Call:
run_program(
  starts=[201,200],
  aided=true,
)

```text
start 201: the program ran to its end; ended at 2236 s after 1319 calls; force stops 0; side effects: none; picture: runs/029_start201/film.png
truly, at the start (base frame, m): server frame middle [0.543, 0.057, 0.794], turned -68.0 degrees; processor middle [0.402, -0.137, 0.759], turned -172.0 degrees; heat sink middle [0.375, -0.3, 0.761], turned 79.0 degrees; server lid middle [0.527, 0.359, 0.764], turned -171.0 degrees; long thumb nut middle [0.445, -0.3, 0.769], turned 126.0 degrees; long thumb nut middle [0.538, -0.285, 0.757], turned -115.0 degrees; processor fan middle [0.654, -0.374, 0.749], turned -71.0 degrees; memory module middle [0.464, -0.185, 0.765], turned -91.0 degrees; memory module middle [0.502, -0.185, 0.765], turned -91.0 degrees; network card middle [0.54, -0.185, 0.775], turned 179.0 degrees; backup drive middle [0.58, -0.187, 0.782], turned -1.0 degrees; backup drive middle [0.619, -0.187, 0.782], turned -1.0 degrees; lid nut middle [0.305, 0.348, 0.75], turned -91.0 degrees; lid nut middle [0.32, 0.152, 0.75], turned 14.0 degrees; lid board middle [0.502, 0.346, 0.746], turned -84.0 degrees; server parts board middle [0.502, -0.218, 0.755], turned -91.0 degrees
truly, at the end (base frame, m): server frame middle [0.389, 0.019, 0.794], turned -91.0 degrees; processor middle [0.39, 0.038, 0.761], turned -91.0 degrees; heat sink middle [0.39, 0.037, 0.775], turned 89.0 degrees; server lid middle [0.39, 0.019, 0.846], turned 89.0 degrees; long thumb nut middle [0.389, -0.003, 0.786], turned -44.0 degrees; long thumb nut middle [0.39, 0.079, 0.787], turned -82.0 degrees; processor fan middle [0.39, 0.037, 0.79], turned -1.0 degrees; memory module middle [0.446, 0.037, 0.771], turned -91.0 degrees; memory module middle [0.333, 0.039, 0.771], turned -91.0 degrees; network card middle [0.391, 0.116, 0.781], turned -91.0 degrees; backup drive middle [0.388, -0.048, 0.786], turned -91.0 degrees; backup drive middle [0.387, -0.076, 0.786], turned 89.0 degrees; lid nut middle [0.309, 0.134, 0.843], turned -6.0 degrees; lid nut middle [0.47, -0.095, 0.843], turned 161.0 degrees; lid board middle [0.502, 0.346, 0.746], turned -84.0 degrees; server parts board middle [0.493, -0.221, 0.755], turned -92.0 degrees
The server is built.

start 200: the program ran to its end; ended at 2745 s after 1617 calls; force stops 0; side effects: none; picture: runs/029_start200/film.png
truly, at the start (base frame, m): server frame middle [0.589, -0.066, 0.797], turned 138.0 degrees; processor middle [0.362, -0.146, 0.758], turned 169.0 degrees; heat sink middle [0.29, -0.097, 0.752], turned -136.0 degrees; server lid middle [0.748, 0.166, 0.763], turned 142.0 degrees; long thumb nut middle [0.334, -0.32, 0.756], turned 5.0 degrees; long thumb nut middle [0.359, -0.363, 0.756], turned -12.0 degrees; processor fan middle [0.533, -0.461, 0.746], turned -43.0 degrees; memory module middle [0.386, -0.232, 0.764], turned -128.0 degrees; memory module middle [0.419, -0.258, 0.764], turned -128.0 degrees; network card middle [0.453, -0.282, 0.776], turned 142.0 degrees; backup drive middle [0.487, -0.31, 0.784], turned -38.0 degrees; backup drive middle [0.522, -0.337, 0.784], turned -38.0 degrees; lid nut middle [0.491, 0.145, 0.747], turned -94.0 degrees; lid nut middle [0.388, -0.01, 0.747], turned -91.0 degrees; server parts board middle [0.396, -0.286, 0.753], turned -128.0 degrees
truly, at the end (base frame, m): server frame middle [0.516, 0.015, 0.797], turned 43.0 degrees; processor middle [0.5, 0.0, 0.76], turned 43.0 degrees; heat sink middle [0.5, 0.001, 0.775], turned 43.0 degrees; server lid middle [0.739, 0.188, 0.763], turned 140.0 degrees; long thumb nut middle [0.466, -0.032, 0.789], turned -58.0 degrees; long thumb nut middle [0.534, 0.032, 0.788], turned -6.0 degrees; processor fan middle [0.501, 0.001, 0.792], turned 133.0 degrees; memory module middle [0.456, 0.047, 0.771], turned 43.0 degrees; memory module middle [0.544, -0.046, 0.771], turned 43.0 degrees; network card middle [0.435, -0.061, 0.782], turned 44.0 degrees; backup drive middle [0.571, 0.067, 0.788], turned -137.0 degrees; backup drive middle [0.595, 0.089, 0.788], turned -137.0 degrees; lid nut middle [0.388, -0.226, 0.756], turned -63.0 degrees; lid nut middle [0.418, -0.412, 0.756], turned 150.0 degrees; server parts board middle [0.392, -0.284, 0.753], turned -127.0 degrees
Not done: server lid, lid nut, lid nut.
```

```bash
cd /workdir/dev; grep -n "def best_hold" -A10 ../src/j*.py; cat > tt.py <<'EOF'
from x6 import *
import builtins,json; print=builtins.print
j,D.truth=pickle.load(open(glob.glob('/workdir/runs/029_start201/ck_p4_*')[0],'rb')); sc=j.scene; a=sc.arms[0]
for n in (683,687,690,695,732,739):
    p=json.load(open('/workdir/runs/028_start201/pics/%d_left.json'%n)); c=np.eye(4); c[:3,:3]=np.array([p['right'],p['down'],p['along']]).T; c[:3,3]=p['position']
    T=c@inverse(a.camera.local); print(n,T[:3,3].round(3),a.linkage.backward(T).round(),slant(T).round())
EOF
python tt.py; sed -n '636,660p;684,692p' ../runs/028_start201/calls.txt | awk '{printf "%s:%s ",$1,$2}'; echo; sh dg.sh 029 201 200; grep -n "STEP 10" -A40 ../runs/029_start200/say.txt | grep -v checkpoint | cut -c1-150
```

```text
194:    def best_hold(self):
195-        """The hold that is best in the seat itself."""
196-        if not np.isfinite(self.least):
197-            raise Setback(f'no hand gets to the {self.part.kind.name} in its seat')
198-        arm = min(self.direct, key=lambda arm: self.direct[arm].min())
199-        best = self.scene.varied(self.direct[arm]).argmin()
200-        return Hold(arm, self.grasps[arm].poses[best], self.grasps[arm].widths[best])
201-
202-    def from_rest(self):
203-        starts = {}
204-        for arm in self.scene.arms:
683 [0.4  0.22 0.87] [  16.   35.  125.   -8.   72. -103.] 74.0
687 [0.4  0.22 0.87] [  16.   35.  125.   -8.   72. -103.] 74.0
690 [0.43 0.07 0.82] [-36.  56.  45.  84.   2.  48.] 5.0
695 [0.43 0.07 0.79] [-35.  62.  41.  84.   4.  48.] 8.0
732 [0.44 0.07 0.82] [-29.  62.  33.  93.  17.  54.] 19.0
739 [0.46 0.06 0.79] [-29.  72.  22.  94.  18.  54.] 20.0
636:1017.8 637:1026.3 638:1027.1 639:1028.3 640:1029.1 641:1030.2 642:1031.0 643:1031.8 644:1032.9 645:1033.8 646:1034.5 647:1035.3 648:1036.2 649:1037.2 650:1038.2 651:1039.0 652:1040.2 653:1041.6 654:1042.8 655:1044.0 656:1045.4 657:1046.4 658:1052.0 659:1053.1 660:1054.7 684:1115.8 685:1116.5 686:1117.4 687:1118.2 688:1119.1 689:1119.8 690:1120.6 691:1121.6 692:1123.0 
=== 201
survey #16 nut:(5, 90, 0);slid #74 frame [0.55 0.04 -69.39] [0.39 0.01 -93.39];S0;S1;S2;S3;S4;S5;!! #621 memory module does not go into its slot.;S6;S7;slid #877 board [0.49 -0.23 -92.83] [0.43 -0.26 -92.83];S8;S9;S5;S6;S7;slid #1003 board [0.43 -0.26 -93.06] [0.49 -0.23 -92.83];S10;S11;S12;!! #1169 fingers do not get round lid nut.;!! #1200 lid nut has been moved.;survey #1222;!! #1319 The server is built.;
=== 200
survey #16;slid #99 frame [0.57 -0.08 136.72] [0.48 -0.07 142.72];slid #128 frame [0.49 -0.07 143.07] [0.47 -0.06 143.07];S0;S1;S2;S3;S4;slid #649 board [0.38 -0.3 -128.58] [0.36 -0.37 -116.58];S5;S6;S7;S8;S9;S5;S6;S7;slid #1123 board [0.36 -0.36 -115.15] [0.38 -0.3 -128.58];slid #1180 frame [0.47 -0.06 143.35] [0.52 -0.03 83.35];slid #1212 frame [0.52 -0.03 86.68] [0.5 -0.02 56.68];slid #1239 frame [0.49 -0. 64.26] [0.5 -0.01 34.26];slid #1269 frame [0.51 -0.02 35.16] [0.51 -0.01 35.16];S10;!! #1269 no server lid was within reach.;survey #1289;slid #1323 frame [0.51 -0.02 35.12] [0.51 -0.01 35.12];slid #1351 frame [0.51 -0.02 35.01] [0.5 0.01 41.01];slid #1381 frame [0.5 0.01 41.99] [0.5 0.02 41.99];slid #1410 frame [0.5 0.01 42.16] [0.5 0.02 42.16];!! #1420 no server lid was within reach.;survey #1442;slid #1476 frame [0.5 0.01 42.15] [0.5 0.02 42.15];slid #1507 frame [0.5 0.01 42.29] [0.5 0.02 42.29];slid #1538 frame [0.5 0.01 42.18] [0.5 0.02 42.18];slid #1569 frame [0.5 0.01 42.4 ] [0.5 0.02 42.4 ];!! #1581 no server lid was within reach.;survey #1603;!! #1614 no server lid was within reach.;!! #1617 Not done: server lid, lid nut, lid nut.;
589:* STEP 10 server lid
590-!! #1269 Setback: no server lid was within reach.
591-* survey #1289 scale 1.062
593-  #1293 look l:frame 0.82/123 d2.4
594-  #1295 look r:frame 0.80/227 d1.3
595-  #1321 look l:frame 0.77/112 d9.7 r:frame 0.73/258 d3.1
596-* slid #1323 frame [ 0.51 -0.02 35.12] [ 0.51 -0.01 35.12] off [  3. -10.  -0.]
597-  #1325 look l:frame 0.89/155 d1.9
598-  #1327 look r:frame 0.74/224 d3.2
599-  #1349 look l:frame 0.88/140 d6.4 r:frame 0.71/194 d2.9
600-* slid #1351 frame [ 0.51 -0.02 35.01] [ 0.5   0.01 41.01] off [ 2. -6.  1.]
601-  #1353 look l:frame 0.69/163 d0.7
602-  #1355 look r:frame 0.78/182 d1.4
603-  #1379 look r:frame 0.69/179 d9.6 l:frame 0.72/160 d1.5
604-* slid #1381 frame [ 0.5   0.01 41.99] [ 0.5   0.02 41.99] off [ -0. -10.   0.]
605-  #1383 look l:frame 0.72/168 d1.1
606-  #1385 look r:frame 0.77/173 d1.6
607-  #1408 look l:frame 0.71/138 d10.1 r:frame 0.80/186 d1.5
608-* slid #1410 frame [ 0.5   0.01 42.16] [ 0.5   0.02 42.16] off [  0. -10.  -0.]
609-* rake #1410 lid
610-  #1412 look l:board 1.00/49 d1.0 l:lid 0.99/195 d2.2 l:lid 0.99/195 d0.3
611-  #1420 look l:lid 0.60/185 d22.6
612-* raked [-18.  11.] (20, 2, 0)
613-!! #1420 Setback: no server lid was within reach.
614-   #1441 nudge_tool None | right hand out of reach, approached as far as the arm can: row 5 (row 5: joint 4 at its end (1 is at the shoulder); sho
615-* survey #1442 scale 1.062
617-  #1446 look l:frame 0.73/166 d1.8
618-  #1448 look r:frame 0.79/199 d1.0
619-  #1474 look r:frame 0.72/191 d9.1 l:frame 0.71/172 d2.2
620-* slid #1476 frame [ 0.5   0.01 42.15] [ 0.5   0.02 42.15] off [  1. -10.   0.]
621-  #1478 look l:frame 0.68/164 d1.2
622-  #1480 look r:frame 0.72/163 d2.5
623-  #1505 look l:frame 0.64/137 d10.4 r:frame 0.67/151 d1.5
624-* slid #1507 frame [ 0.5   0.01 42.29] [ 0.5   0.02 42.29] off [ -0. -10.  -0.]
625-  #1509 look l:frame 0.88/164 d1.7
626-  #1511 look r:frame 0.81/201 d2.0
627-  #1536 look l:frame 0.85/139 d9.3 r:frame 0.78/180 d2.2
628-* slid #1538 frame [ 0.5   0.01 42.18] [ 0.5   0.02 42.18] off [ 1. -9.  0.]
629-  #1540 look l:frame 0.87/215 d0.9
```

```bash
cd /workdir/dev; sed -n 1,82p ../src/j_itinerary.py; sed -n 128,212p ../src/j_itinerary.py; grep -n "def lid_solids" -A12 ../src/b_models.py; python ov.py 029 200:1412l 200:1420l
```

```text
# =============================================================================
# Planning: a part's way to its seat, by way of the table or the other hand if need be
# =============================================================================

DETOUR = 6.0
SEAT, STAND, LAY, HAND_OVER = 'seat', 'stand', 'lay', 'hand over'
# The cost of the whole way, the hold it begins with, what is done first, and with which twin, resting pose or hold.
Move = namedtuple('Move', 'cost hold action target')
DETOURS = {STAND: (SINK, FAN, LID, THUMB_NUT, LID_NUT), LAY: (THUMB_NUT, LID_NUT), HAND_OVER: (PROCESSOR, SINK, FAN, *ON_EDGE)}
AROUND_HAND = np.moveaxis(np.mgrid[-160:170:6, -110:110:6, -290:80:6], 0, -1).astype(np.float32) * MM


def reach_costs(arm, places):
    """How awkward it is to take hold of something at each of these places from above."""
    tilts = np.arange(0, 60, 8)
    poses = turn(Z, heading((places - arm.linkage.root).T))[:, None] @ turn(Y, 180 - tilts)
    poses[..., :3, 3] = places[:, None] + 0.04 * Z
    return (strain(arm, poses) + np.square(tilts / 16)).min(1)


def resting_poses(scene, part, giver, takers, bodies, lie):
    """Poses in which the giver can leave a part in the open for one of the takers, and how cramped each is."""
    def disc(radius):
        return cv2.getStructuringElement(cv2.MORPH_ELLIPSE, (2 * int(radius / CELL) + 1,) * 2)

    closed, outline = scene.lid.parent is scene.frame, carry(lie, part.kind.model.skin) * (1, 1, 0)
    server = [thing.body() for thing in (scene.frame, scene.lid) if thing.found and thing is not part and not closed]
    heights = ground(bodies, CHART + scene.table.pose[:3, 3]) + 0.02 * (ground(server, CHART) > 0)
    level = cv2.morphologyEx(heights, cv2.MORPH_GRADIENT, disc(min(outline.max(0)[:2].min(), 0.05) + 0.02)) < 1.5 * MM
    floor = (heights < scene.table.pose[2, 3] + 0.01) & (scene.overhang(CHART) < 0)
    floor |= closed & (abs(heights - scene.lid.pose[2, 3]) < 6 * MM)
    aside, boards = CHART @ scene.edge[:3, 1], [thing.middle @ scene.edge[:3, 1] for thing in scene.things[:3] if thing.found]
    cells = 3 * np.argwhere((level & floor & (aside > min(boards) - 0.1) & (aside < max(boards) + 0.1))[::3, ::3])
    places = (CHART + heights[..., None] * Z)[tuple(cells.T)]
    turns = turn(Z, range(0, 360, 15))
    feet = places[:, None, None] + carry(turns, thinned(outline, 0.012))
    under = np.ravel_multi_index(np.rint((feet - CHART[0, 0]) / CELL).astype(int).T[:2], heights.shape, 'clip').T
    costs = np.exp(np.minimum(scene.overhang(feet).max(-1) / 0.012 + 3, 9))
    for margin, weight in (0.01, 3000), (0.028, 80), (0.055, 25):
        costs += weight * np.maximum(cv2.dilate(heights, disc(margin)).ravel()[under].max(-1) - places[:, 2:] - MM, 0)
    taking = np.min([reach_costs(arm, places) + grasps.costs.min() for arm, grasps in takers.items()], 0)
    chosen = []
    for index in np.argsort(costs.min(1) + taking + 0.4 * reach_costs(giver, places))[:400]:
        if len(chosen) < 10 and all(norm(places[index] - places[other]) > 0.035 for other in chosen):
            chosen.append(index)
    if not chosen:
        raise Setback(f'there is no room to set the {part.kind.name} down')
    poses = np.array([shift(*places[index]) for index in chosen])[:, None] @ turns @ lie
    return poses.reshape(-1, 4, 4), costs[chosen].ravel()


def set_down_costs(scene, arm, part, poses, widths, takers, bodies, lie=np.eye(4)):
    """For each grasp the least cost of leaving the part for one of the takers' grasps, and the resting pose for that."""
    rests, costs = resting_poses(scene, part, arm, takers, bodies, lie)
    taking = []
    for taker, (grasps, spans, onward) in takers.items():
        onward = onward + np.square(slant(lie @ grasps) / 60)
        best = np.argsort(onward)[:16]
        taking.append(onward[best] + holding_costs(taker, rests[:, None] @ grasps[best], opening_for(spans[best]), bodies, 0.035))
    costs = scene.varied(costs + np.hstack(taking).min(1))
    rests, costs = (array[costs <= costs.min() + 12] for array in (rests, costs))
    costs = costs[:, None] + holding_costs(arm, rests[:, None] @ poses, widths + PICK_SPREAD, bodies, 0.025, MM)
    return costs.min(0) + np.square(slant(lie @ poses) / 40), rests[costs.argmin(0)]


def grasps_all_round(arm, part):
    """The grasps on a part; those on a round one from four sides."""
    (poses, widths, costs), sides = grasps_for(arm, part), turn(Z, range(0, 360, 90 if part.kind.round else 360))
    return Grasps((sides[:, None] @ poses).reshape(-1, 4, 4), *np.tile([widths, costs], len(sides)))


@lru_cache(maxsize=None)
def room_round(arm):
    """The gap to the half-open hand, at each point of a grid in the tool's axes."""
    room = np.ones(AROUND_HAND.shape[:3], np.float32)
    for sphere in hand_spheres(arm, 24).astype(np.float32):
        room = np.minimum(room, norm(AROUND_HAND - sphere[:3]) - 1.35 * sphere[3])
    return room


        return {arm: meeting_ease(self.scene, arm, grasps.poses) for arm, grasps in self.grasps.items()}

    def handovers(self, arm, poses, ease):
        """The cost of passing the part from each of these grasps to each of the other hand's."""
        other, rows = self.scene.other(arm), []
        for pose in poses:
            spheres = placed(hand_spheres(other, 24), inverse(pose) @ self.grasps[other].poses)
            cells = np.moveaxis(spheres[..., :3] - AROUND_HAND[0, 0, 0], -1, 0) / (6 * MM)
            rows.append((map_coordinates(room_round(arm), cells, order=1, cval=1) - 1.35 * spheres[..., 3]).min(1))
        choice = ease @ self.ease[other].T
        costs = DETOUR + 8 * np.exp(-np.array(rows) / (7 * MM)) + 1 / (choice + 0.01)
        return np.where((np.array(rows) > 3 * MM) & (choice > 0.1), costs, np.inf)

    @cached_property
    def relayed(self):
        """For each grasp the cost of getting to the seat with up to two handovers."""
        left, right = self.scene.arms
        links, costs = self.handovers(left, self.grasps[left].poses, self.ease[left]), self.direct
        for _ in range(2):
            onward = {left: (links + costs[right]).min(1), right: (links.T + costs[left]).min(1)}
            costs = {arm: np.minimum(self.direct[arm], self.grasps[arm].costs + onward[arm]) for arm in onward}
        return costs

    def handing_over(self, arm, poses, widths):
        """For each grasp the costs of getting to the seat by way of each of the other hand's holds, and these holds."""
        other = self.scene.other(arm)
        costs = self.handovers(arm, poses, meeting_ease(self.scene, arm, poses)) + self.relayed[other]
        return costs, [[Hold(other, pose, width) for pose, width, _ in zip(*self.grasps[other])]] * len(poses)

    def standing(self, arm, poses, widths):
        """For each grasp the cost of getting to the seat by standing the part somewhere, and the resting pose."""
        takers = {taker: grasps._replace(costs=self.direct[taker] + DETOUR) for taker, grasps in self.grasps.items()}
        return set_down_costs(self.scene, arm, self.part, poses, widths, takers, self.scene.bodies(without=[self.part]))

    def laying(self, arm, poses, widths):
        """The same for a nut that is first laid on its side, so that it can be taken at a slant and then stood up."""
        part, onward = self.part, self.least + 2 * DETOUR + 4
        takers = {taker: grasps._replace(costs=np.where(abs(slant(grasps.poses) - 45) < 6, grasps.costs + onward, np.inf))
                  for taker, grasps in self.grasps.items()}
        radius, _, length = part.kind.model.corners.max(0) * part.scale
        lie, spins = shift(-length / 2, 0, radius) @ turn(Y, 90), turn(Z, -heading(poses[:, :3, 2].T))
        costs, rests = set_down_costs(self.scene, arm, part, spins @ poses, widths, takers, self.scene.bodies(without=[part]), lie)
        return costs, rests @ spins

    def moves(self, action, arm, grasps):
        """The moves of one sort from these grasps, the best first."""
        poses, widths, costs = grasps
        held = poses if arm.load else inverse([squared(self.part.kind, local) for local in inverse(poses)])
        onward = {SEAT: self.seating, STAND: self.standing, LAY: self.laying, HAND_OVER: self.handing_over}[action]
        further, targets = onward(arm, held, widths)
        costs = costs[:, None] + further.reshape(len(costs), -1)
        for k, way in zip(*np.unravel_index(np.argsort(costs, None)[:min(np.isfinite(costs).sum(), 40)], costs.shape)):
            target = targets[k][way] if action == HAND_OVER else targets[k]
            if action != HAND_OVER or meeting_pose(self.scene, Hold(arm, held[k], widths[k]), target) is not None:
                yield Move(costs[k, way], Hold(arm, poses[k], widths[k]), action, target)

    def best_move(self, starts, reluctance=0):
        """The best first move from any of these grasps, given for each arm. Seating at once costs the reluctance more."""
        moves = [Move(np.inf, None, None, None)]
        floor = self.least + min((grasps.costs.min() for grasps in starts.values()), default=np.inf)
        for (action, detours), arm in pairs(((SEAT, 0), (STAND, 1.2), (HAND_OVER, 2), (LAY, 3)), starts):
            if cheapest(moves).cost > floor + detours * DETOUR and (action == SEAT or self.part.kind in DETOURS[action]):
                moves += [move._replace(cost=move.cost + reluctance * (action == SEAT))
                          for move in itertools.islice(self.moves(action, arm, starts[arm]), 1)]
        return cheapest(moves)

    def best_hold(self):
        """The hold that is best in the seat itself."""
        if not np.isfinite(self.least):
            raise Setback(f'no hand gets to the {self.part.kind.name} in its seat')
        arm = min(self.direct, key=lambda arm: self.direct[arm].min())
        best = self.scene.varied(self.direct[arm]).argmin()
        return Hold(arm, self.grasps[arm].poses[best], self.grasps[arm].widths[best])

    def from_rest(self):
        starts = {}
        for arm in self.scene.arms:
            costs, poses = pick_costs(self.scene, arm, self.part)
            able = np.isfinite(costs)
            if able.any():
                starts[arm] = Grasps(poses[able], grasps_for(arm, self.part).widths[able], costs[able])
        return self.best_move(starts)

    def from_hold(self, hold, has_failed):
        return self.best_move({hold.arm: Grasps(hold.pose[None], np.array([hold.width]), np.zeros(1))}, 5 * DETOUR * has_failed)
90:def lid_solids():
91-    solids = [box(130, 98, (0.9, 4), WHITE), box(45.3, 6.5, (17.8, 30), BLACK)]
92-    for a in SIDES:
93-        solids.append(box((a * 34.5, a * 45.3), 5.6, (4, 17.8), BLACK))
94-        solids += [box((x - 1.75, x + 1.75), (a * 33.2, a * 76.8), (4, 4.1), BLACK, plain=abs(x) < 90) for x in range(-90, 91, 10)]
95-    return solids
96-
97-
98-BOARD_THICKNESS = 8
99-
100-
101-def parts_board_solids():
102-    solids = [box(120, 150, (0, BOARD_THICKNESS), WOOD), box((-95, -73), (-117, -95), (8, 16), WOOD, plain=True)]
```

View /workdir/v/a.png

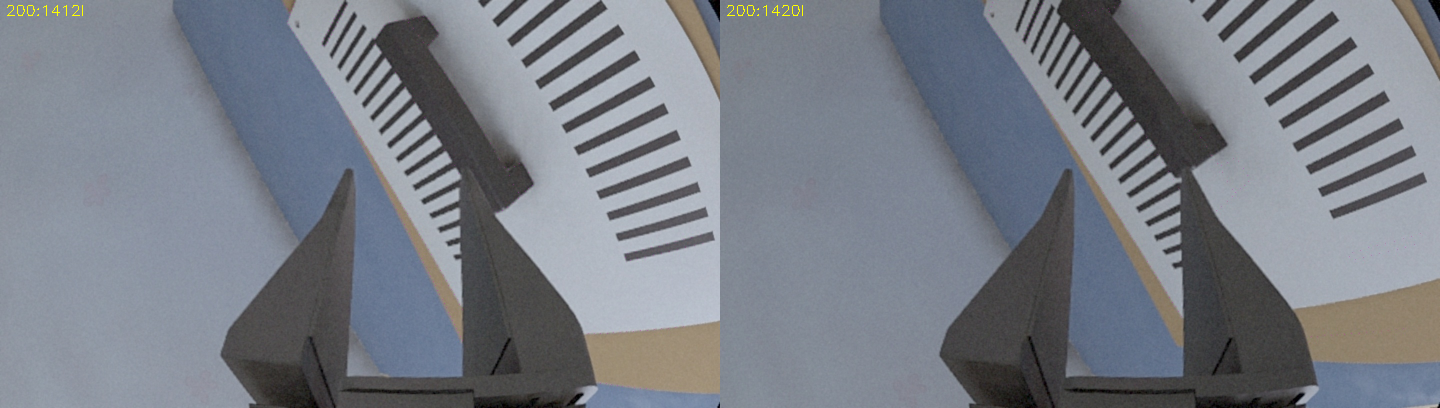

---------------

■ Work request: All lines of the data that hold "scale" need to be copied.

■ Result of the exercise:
591-* survey #1289 scale 1.062
615-* survey #1442 scale 1.062
        radius, _, length = part.kind.model.corners.max(0) * part.scale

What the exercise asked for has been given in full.